And yet, five years and 8,000 miles later, my drunken landlord’s questions still ring in my head. Did the guy have a point? Is there a sense in which following the trails of our heroes is, in fact, a bit of a travel crutch? A kind of high-concept cop-out that keeps us from blazing trails of our own?
As a reader, I am a devoted fan of the “following in the footsteps” narrative, a bona fide literary sub=genre that I’ve taken to calling the stragglelogue. Among my all-time favorite books are Scott Huler’s No-Man’s Lands (straggling behind Odysseus), Patrick Symmes’ Chasing Che (straggling behind Che Guevara), and Tim Mackintosh-Smith’s Travels with a Tangerine (straggling behind Moroccan explorer Ibn Battutah). It’s a form with a long pedigree, stretching all the way back to Herodotus’ Histories — arguably the world’s oldest travel book, published around 440 BC — which was, among other things, a stragglelogue retracing the routes of the early Greek colonists across Asia Minor. The British travel writer Justin Marozzi even took things meta a few years back, following in the footsteps of the ancient Greek historian himself, making his book The Way of Herodotus perhaps the first-ever stragglelogue of a stragglelogue.

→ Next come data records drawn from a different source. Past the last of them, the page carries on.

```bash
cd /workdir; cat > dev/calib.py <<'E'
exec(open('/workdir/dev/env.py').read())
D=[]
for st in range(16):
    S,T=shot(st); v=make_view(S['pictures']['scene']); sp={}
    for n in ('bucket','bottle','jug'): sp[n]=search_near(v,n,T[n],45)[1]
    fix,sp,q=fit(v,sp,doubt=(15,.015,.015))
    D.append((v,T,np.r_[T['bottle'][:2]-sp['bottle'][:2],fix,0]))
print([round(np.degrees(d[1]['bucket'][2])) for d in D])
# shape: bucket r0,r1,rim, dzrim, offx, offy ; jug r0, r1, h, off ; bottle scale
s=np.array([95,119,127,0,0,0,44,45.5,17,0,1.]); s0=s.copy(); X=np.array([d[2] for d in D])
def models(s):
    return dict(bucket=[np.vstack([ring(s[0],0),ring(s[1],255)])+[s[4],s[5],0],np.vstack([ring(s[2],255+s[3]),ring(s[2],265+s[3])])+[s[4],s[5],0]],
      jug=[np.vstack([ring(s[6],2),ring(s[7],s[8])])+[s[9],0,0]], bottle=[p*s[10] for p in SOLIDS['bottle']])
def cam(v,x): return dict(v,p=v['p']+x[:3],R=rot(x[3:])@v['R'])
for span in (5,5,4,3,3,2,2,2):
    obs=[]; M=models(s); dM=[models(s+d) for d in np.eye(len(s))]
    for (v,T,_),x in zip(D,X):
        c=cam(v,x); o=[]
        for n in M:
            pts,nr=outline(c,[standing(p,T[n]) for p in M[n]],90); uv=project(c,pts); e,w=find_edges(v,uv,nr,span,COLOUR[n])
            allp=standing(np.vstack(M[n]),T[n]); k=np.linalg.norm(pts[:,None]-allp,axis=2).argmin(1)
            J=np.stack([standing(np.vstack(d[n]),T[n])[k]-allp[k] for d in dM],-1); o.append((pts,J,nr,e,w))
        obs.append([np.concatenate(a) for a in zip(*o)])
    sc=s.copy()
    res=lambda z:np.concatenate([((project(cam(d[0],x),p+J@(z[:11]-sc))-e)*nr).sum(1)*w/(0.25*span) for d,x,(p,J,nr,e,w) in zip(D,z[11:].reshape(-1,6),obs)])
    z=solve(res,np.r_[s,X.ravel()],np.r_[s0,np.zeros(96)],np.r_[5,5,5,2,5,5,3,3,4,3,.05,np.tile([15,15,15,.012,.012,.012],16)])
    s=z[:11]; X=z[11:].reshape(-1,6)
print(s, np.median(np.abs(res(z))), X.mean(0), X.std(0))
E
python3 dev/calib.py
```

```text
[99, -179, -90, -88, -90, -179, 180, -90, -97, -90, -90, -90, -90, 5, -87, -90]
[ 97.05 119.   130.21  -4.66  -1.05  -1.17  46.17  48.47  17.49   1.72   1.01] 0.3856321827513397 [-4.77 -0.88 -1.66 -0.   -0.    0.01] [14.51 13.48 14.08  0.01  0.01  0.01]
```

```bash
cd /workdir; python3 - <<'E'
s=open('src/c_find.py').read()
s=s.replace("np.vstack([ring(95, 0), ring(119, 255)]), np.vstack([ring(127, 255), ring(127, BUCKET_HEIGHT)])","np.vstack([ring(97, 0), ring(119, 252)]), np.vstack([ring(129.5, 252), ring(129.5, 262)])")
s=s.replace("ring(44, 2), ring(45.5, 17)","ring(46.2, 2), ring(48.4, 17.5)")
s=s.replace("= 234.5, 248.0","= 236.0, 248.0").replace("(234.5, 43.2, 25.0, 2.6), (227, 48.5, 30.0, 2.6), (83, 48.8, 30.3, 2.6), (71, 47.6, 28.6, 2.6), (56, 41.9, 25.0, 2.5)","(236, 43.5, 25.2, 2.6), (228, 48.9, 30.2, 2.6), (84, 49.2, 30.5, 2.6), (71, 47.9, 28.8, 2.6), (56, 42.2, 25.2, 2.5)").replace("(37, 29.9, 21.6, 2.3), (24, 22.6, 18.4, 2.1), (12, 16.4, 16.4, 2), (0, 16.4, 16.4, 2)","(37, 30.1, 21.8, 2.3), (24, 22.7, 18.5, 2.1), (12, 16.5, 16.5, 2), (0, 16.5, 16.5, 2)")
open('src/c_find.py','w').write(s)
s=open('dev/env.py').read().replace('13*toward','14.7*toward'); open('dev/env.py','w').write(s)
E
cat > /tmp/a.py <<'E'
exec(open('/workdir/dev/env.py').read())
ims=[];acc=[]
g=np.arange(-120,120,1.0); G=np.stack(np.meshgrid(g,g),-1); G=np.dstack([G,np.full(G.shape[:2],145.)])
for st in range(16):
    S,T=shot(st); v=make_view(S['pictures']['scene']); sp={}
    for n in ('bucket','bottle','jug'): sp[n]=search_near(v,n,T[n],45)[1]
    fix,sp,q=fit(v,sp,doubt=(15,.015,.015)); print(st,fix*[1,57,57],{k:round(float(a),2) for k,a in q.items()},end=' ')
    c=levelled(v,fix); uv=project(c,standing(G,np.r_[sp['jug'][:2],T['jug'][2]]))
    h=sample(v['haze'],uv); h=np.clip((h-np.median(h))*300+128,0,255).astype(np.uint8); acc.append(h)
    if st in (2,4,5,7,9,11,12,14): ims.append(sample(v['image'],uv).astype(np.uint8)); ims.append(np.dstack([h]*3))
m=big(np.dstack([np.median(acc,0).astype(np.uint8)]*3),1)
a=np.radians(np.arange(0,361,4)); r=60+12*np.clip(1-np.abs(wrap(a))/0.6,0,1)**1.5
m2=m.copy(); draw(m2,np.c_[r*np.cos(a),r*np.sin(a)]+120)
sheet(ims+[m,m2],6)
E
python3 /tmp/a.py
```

Driven as it is by historical inquiry (some might say gimmick) rather than conventional plot, the stragglelogue is an oddball genre. In an article in the current issue of The Writer’s Chronicle, the novelist Sabina Murray writes, “Plot is unnecessary to move a book around when you’ve given the narrative an actual pair of legs, pair of eyes, and an articulate, thoughtful voice.” She’s talking about the late German author W.G. Sebald, but she might be describing the best of the stragglelogue sub-genre.
And where does this leave us workaday travelers? Is a backpacking tour of George Orwell’s Burma any less gnarly for having Orwell as a guide? My own travels along the Hunter S. Thompson Trail were certainly derivative, but does that make them any less meaningful, any less authentic?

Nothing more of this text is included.